= Summerville, Nova Scotia =

Community in Nova Scotia, Canada

Summerville is an unincorporated community in the Canadian province of Nova Scotia, located in West Hants Regional Municipality. As of 2015, the population of Summerville was estimated to be 248.

==History==

The identities of the Acadians who settled this community prior to the Expulsion of the Acadians are unknown.

After the American Revolution, Summerville, Hants County was first settled by American Loyalists Captain John Robert Grant.

A large wharf was built at Summerville in the late 19th century to export gypsum.
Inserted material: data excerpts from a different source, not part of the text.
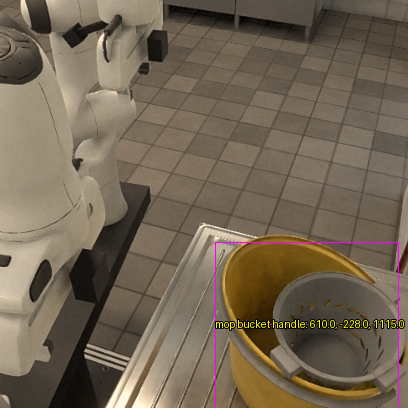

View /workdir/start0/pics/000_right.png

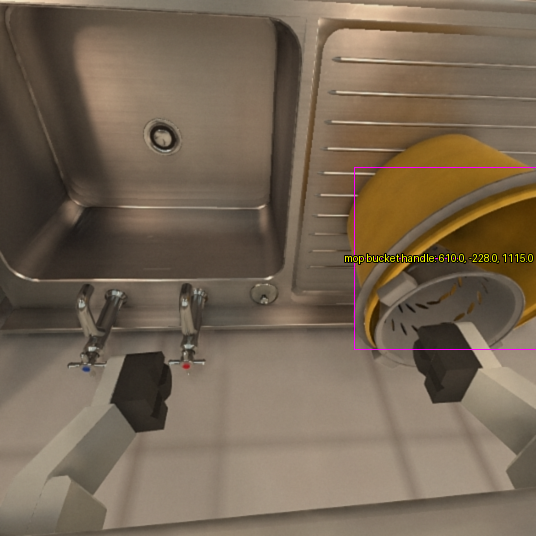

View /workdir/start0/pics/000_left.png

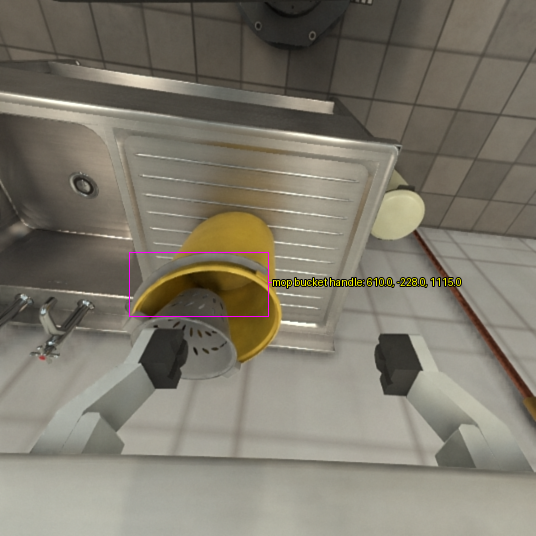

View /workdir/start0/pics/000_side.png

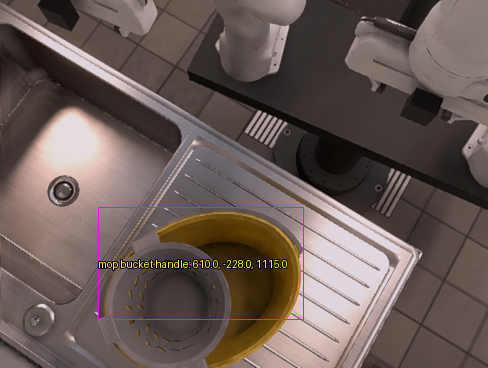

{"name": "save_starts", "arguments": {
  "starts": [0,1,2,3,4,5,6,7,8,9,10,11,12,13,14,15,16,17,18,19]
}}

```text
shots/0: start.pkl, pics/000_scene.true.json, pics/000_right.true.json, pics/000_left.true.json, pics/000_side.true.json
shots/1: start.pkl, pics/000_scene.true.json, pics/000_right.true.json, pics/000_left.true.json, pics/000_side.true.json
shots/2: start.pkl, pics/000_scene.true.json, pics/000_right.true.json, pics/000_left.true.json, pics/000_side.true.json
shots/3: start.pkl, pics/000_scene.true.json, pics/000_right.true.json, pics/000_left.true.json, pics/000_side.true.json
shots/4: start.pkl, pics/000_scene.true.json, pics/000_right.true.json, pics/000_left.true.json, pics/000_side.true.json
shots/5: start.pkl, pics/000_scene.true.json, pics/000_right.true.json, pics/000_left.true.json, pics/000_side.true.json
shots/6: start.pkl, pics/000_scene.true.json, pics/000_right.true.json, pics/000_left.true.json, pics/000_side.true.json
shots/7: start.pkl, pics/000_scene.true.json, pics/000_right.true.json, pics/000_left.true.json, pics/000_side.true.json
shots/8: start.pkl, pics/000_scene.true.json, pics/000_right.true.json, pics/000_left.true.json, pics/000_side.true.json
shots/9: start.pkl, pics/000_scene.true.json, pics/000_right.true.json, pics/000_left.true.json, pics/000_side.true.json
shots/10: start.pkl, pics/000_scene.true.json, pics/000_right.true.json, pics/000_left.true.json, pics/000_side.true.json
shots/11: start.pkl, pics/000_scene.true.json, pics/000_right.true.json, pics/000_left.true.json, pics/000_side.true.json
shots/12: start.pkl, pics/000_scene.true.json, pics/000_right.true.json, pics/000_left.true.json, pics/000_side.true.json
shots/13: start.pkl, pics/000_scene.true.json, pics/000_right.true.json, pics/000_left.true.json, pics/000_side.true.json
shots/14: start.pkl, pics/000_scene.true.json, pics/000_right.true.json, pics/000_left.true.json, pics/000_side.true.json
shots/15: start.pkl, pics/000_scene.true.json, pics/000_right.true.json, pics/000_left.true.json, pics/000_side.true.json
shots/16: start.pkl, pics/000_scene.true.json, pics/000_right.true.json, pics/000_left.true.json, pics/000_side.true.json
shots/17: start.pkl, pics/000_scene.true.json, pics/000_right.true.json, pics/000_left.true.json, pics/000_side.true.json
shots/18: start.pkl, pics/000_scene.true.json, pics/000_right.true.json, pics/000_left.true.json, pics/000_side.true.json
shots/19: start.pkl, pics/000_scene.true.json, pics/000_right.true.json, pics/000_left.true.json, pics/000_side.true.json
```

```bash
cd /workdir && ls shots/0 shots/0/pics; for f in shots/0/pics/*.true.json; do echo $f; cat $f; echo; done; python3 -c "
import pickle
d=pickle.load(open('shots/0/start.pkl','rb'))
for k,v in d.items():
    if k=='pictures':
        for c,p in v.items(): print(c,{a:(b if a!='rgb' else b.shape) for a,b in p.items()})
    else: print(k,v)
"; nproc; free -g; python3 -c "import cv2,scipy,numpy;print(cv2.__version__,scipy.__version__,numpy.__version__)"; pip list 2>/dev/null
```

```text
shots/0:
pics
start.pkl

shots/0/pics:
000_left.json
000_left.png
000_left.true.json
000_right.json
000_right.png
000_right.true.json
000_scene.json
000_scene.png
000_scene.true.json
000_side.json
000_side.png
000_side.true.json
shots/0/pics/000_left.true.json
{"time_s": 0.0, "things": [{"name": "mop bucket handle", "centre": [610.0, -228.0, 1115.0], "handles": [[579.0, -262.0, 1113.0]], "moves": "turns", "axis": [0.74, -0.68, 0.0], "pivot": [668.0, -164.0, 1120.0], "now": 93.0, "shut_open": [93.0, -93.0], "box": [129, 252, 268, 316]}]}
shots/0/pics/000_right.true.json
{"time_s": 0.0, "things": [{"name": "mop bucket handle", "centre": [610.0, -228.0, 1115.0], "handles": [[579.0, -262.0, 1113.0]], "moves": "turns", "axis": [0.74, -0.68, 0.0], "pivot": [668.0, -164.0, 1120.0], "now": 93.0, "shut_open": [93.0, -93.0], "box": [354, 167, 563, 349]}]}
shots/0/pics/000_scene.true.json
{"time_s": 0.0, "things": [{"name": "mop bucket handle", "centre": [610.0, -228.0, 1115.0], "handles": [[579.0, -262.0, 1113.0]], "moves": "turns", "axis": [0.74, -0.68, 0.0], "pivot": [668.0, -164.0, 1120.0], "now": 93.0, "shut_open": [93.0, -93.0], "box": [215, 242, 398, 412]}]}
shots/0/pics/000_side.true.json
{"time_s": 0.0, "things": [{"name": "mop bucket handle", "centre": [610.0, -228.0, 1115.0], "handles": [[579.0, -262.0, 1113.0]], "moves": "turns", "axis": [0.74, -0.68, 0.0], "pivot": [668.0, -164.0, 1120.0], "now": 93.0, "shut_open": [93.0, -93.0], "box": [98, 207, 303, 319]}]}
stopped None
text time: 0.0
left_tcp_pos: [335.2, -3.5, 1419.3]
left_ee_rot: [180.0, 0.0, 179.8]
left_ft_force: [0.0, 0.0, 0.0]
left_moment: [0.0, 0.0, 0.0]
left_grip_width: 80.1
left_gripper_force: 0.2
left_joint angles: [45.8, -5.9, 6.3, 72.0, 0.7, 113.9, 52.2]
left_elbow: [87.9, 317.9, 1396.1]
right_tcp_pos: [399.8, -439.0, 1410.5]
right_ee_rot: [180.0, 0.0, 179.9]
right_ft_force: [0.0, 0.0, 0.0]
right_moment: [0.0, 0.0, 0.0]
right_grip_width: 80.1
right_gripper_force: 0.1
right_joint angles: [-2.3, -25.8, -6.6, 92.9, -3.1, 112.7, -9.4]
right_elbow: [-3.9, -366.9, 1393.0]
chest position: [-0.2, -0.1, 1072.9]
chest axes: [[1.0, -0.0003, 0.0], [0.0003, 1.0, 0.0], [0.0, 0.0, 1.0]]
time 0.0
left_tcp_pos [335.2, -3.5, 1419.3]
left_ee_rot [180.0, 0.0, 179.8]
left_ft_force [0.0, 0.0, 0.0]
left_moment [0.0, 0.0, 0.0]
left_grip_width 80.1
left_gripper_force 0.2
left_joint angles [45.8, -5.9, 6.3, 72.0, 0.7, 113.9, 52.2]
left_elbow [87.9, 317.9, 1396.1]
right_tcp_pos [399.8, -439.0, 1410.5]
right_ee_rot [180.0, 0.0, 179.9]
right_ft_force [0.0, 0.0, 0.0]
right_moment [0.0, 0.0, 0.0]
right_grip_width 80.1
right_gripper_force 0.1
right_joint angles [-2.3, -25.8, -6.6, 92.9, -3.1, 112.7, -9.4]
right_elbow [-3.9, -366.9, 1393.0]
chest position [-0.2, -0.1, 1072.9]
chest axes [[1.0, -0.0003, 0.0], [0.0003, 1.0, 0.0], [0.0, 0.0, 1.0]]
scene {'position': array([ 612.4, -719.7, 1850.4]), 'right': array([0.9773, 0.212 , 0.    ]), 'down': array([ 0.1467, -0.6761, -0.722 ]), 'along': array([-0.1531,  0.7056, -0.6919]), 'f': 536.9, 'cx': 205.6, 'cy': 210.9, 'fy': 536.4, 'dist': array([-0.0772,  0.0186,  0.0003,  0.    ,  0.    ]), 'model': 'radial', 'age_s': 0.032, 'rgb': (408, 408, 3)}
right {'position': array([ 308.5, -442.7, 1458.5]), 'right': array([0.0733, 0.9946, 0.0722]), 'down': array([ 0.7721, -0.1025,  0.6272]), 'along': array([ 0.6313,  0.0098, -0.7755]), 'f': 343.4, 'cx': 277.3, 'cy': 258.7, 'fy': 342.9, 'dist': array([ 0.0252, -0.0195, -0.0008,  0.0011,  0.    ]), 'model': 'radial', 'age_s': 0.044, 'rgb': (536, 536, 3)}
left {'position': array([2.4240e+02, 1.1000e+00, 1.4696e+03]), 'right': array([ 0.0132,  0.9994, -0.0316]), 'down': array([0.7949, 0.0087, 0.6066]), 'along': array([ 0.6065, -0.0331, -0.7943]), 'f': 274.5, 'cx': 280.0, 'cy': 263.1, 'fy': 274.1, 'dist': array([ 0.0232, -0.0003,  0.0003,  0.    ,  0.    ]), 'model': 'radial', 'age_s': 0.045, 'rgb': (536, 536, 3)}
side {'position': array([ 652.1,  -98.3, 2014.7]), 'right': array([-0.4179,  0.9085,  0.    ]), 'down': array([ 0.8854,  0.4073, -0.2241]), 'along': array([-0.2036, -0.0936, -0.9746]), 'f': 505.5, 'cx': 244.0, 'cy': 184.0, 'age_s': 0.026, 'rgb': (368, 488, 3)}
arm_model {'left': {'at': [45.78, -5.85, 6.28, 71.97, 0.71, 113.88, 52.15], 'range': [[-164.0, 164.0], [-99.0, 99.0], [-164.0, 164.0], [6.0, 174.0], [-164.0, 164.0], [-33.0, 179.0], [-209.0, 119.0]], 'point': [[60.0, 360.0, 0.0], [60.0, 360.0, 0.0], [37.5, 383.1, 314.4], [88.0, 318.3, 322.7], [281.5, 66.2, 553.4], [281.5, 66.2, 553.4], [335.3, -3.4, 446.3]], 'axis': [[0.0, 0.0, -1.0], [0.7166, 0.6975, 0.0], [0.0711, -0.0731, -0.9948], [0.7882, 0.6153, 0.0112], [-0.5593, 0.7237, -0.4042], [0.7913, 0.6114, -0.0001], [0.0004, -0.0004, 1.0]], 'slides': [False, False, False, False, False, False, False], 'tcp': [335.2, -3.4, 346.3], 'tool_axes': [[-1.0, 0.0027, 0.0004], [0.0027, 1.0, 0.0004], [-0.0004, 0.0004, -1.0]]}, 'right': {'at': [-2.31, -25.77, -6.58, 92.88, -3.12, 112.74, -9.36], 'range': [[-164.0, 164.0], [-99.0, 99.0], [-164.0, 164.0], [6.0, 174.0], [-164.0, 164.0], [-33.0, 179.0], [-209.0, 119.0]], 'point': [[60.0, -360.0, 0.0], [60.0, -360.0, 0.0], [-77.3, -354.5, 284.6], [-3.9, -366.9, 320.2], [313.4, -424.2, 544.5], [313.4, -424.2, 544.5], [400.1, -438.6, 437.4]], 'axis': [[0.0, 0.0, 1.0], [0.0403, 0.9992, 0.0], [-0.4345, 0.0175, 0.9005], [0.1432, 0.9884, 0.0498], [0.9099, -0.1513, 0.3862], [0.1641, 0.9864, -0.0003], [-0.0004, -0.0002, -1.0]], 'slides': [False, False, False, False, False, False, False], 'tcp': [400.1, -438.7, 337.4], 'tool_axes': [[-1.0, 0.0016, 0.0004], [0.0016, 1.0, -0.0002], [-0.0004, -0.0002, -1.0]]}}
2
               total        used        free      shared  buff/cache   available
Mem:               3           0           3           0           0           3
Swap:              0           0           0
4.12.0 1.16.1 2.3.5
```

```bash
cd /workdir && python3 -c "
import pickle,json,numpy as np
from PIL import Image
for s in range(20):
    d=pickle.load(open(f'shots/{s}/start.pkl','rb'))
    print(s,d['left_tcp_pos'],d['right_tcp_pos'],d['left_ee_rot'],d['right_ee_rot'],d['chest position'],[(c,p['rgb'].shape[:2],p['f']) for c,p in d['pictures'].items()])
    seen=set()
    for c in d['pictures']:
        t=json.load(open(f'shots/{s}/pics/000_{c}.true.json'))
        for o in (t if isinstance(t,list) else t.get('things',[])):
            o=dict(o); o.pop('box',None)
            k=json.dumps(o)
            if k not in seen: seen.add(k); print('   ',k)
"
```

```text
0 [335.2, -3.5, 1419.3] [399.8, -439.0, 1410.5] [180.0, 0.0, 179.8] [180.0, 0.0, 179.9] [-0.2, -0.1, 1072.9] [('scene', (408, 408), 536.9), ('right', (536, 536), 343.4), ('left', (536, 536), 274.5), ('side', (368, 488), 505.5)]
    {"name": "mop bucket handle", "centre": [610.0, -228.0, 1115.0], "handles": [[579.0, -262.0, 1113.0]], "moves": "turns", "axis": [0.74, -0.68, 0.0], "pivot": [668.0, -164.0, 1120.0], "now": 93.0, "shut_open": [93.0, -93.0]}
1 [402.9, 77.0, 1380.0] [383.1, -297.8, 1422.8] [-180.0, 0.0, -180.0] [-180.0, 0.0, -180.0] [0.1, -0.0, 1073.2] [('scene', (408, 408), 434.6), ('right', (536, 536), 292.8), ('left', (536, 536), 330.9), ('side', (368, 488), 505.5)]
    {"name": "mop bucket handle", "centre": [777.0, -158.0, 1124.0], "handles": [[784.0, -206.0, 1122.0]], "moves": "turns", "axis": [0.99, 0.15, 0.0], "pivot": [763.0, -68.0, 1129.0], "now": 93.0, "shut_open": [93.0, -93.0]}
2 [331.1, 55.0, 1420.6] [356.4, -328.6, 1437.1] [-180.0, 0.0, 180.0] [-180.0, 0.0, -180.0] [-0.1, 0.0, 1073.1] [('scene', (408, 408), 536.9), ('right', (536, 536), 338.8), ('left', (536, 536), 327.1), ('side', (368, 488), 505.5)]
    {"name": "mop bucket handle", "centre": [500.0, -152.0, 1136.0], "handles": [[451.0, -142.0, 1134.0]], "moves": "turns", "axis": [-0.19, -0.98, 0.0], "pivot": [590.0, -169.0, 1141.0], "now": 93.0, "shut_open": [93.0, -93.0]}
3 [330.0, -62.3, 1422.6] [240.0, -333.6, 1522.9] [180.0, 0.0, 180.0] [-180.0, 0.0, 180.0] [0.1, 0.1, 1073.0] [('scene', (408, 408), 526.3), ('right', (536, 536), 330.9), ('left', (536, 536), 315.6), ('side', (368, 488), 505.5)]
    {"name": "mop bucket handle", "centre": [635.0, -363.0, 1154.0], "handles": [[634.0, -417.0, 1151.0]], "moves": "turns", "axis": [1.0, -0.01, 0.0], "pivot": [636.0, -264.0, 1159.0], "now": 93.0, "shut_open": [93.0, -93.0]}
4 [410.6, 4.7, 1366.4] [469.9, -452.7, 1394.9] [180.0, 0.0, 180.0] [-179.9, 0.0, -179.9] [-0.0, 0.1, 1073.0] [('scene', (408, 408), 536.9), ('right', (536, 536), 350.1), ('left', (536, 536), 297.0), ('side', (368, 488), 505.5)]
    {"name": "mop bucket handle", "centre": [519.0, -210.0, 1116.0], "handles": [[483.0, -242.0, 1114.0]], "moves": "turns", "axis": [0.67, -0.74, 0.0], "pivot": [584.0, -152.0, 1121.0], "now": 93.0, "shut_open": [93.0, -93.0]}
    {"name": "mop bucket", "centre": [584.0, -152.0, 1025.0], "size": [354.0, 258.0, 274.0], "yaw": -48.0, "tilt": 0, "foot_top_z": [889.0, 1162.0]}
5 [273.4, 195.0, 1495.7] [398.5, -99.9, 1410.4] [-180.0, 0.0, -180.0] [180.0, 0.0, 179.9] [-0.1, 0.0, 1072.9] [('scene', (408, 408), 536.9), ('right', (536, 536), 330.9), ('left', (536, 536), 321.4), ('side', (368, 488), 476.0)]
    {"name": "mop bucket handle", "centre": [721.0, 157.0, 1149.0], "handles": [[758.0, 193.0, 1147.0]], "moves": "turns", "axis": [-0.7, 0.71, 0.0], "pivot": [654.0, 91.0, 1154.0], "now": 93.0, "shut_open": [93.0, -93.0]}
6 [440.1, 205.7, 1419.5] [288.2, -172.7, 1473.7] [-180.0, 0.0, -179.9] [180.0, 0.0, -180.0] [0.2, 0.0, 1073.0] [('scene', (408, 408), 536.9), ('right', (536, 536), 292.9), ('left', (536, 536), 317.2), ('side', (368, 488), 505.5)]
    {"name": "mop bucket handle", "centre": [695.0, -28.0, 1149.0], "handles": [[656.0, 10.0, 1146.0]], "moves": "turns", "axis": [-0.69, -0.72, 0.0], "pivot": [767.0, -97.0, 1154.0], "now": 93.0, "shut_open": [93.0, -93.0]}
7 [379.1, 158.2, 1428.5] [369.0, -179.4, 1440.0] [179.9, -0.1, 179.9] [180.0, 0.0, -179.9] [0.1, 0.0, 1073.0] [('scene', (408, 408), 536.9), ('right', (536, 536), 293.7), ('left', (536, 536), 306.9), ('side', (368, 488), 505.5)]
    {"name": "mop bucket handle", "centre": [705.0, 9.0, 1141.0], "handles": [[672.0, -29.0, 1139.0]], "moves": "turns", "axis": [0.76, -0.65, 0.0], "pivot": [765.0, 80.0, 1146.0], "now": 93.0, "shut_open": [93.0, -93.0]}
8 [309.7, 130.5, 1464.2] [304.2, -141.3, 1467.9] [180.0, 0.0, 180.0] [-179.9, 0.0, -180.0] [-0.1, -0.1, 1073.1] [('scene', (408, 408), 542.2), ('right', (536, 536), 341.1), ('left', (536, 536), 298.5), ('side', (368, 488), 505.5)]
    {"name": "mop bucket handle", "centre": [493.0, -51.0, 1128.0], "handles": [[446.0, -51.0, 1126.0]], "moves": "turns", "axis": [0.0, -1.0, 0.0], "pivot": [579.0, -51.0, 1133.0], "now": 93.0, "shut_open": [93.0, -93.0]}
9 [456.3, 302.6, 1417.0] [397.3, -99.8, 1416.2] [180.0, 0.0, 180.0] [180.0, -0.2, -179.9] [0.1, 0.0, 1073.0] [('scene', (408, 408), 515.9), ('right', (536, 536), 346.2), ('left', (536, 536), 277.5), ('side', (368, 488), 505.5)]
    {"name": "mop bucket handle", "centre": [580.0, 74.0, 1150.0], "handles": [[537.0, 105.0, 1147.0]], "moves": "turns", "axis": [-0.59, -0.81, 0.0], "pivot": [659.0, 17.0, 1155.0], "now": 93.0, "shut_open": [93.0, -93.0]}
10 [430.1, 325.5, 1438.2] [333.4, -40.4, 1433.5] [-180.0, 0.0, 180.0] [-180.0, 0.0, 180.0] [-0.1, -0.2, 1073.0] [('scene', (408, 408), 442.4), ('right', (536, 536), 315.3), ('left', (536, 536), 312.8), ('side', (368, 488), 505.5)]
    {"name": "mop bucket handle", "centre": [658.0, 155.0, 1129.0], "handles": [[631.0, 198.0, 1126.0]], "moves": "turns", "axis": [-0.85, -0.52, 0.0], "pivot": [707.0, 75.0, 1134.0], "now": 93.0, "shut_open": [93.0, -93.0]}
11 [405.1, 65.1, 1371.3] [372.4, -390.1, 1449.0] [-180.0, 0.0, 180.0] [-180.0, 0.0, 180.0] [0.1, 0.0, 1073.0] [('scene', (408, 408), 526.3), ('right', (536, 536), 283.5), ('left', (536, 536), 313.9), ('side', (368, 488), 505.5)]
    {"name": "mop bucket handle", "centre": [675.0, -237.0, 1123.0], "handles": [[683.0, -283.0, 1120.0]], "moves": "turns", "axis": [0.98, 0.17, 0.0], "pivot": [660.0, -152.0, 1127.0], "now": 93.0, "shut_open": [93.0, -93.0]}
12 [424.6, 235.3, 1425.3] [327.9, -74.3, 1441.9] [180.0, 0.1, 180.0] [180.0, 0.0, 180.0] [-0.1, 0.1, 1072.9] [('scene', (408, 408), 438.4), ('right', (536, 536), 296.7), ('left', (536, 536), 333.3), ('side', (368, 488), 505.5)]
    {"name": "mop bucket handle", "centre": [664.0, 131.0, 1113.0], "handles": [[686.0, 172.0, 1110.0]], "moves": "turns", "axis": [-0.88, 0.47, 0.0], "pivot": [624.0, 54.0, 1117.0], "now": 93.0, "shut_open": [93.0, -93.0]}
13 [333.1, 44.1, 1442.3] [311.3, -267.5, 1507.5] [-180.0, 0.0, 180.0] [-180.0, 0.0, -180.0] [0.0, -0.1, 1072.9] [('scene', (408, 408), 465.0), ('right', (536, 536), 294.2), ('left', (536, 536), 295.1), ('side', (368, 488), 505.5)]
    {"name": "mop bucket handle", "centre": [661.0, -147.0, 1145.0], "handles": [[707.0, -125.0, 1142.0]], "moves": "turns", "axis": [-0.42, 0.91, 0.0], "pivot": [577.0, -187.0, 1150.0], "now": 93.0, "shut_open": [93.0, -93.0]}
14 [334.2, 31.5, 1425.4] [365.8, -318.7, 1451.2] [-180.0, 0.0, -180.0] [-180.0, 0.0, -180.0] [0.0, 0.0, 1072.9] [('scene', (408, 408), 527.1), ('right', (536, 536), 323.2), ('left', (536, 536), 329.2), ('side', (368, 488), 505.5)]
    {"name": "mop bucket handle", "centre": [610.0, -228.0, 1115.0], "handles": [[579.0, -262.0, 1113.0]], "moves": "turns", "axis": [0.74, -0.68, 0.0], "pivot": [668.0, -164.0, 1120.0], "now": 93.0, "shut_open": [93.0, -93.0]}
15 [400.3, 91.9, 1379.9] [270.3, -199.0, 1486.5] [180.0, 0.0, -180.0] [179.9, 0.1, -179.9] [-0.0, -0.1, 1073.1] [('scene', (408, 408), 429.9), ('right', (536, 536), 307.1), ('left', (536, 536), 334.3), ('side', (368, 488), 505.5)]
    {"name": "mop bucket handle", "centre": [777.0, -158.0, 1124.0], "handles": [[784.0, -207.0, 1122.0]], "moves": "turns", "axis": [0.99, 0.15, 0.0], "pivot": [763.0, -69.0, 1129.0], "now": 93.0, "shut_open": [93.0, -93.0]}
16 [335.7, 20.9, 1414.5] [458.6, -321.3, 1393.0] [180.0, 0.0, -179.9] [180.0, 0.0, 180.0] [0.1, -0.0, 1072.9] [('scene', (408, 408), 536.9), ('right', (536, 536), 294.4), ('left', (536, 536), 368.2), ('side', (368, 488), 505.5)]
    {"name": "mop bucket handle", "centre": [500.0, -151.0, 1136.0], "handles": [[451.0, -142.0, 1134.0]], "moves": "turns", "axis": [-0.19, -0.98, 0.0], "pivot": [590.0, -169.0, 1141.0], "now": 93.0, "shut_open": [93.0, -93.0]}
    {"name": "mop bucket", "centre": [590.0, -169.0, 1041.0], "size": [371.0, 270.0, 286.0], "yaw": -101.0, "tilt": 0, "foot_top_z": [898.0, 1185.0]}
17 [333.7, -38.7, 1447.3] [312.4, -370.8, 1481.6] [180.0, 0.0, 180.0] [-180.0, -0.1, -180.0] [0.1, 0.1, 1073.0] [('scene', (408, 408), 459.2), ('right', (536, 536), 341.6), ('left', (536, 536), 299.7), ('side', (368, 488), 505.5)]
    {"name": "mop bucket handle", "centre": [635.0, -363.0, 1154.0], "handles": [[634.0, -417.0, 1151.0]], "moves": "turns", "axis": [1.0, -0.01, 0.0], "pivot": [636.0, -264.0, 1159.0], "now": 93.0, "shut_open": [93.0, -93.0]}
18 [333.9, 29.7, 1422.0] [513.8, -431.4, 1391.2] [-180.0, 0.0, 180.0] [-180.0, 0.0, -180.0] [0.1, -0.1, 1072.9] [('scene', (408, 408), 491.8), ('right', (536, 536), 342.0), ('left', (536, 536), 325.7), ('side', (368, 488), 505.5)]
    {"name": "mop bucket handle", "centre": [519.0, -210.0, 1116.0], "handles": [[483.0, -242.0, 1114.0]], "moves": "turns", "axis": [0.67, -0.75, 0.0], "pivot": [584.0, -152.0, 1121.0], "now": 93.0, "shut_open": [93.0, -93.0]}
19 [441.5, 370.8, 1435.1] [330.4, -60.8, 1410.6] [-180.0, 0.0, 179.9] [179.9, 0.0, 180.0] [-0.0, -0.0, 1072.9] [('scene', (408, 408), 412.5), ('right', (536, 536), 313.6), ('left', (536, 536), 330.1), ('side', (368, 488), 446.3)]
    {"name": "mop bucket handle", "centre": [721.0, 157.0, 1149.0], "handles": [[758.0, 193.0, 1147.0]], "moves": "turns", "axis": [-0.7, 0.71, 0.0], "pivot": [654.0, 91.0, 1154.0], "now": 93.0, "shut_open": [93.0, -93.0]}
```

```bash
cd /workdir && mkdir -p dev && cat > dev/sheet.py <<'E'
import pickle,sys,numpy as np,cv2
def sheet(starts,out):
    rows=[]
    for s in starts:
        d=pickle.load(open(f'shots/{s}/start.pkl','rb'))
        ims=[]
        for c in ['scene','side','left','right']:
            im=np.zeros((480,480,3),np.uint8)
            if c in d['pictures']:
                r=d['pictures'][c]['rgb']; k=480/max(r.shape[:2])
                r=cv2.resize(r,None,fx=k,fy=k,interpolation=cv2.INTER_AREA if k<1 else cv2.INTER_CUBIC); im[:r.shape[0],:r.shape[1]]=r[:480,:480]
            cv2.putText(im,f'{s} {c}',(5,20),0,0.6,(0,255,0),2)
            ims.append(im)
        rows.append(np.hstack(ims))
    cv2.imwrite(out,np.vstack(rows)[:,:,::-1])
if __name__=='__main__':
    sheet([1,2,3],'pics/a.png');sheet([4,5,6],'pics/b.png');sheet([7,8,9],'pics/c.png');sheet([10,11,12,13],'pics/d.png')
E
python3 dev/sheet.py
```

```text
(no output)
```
It was also used to repair ships and later became a vessel graveyard for old sailing ships converted to gypsum barges. Trace of the hulls of several of these large sailing vessels may still be seen at low tide, including the hull of the Barque Hamburg, the largest barque ever built in Canada.

==Climate==

Climate data for Summerville
| Month | Jan | Feb | Mar | Apr | May | Jun | Jul | Aug | Sep | Oct | Nov | Dec | Year |
| Record high °C (°F) | 18 (64) | 15 (59) | 21 (70) | 24 (75) | 31.1 (88.0) | 32 (90) | 34 (93) | 36 (97) | 30.6 (87.1) | 26 (79) | 22 (72) | 17 (63) | 36 (97) |
| Mean daily maximum °C (°F) | −1 (30) | −0.6 (30.9) | 3.2 (37.8) | 9 (48) | 15.8 (60.4) | 21 (70) | 24.2 (75.6) | 23.7 (74.7) | 19.3 (66.7) | 13.3 (55.9) | 7.3 (45.1) | 2 (36) | 11.4 (52.5) |
| Mean daily minimum °C (°F) | −9.4 (15.1) | −9.1 (15.6) | −5.3 (22.5) | 0.1 (32.2) | 5 (41) | 9.6 (49.3) | 13.2 (55.8) | 13 (55) | 9.1 (48.4) | 4.5 (40.1) | 0.2 (32.4) | −5.7 (21.7) | 2.1 (35.8) |
| Record low °C (°F) | −24 (−11) | −32 (−26) | −24 (−11) | −12 (10) | −5 (23) | −1.7 (28.9) | 3.3 (37.9) | 1.1 (34.0) | −2.2 (28.0) | −6.7 (19.9) | −13 (9) | −22 (−8) | −32 (−26) |
| Average precipitation mm (inches) | 99.9 (3.93) | 84 (3.3) | 97.3 (3.83) | 80.4 (3.17) | 87.9 (3.46) | 69.3 (2.73) | 73.7 (2.90) | 72.1 (2.84) | 93 (3.7) | 94.4 (3.72) | 99.9 (3.93) | 102.1 (4.02) | 1,054 (41.5) |
Source: Environment Canada

==Shuffleboard Team==
Since 2007, Summerville has been the home of the Summerville Daryns who practice and play in the area.

==Notable residents==
- William Hall (VC) – Summerville-born winner of the Victoria Cross during the Indian rebellion of 1857. Hall was the first black person as well as the first Nova Scotian to receive the award.